Direct optimization of interpolated features on multi-resolution voxel grids has emerged as a more efficient alternative to MLP-like modules. However, this approach is constrained by higher memory expenses and limited representation capabilities. In this paper, we introduce a novel dynamic grid optimization method for high-fidelity 3D surface reconstruction that incorporates both RGB and depth observations. Rather than treating each voxel equally, we optimize the process by dynamically modifying the grid and assigning more finer-scale voxels to regions with higher complexity, allowing us to capture more intricate details. Furthermore, we develop a scheme to quantify the dynamic subdivision of voxel grid during optimization without requiring any priors.
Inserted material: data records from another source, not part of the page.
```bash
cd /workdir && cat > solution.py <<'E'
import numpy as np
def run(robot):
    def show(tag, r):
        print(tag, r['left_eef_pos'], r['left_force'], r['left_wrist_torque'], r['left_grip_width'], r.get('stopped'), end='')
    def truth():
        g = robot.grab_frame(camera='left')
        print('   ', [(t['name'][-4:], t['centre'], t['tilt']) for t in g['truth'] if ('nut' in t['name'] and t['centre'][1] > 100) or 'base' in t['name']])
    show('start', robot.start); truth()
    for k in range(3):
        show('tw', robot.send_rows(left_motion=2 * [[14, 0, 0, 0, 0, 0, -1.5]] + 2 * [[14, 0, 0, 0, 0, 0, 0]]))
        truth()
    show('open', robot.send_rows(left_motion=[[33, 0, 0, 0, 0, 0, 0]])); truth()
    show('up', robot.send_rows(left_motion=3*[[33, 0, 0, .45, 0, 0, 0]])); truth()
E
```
The proposed approach is able to generate high-quality 3D reconstructions with fine details on both synthetic and real-world data, while maintaining computational efficiency, which is substantially faster than the baseline method NeuralRGBD.

翻译：多分辨率体素网格上的插值特征直接优化已成为MLP类模块的更高效替代方案。然而，该方法受限于更高的内存开销和有限的表示能力。本文提出一种新型动态网格优化方法，用于融合RGB与深度观测的高保真三维表面重建。不同于对每个体素平等待，我们通过动态调整网格，将更精细尺度体素分配给复杂度更高的区域，从而捕捉更丰富的细节。此外，我们设计了一种无需任何先验知识即可在优化过程中量化体素网格动态细化的方案。该方法能在合成数据与真实数据上生成具有精细细节的高质量三维重建，同时保持计算效率——其速度显著优于基线方法NeuralRGBD。